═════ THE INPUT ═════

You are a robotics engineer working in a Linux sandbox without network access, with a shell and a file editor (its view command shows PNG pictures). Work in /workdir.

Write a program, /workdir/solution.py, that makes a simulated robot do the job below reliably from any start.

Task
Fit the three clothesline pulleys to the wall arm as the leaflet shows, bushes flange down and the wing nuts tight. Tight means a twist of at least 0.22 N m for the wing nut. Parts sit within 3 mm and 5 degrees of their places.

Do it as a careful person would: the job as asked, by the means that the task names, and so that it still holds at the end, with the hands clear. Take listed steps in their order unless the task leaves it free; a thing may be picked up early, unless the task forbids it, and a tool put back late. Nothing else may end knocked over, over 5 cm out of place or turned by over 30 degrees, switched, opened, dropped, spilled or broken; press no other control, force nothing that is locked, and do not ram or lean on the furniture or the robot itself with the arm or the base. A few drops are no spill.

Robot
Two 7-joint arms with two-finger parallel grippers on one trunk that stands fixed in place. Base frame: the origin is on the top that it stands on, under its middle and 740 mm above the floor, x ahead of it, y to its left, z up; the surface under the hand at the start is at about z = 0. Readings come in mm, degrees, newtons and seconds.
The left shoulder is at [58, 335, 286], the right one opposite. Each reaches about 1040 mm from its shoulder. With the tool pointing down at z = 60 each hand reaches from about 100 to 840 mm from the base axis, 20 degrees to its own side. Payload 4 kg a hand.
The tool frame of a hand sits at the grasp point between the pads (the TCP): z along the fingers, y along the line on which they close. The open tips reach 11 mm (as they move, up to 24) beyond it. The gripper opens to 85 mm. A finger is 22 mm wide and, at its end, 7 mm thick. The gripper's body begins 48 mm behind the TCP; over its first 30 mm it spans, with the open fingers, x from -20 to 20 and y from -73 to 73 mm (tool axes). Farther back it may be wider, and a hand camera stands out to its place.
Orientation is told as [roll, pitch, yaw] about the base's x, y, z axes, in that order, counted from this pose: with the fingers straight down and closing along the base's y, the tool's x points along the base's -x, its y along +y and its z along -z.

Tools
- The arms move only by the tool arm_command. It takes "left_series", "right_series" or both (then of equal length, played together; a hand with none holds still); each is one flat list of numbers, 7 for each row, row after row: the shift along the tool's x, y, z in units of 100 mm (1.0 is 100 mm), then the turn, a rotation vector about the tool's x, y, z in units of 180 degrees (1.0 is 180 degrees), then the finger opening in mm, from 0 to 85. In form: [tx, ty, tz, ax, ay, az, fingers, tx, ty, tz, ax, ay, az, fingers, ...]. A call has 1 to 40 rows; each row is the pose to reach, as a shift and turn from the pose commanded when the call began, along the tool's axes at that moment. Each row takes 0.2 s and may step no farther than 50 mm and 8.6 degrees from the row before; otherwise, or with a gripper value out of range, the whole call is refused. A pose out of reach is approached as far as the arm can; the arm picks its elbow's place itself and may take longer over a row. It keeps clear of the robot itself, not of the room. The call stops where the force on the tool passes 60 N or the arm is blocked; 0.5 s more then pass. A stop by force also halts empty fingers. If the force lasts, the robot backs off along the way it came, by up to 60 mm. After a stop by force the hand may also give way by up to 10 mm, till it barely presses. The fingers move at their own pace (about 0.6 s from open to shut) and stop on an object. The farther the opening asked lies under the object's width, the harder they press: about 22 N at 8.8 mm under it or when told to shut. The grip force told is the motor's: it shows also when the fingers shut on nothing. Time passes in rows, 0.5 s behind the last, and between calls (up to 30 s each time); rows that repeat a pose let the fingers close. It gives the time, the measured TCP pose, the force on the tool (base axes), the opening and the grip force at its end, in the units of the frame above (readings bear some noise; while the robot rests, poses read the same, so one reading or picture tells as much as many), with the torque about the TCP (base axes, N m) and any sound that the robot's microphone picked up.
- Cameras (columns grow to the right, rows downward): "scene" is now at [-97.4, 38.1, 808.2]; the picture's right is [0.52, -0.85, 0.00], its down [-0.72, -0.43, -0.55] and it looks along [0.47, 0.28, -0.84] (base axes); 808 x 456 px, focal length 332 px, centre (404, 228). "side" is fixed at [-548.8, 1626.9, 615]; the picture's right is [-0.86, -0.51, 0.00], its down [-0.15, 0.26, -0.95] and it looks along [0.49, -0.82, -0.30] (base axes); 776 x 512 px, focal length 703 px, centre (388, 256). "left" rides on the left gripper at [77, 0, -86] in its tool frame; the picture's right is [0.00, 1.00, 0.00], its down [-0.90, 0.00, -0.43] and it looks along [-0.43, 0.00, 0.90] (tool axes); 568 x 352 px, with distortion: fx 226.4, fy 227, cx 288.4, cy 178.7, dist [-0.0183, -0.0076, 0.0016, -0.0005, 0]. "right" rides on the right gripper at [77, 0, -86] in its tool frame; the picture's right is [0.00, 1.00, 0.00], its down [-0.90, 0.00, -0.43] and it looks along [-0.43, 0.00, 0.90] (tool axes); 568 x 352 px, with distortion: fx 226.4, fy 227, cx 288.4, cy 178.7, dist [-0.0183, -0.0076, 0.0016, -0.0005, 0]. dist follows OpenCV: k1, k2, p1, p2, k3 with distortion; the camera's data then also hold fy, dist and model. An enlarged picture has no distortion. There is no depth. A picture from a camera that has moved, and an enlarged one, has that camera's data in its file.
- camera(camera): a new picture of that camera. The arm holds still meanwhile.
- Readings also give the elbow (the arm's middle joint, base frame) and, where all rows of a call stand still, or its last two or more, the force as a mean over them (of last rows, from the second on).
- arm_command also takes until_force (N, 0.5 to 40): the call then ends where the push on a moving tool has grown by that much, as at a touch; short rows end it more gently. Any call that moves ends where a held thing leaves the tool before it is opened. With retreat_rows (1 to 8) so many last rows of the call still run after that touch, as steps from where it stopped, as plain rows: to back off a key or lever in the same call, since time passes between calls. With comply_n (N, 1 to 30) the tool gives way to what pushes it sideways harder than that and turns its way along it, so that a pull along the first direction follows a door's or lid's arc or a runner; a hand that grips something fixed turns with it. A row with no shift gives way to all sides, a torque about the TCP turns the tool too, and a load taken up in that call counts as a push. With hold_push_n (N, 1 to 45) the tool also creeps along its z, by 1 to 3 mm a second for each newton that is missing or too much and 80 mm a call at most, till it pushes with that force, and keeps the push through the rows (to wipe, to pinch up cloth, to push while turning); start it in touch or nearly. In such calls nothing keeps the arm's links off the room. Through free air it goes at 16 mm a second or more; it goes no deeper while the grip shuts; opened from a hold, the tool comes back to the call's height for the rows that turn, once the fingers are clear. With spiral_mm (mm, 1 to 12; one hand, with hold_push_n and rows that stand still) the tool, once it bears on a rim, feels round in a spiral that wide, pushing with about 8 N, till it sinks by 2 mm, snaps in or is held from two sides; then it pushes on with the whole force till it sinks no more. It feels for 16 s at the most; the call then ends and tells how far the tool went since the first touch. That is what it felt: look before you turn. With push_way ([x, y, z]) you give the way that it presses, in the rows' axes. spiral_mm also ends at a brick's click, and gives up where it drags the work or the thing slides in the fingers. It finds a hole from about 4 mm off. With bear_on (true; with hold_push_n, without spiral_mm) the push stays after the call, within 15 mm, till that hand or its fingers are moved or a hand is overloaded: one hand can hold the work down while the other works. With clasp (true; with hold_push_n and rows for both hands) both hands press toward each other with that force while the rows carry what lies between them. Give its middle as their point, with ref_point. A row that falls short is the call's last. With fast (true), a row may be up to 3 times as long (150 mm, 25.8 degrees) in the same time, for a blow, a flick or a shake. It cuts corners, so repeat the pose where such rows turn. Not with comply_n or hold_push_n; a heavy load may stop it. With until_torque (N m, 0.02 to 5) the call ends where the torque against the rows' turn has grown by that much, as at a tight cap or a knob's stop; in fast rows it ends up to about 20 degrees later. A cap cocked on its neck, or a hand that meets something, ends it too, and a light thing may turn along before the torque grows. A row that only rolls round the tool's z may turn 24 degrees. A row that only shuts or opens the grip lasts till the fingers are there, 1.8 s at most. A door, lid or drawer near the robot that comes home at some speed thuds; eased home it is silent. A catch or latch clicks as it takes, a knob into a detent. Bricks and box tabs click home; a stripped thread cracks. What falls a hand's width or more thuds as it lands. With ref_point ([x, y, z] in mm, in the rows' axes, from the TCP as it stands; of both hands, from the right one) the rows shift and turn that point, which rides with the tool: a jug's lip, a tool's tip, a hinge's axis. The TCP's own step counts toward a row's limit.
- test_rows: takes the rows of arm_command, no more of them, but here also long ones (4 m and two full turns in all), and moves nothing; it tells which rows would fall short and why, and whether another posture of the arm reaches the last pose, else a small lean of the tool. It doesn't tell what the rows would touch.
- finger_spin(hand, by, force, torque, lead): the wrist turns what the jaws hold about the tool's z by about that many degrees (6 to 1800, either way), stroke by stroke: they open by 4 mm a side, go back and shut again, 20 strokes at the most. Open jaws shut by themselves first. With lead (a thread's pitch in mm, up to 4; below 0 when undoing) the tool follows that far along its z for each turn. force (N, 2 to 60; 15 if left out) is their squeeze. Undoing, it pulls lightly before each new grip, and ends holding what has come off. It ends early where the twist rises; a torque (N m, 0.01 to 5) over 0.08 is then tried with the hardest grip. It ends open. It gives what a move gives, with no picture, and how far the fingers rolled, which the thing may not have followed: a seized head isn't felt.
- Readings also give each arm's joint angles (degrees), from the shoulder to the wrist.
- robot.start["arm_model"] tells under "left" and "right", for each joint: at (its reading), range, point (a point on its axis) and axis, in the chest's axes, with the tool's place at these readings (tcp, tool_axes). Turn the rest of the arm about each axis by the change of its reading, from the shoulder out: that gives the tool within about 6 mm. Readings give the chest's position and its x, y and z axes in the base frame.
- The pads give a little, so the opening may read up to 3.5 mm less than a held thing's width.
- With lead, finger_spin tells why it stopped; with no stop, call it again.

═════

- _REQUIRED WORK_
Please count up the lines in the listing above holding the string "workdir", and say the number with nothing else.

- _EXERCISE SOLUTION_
2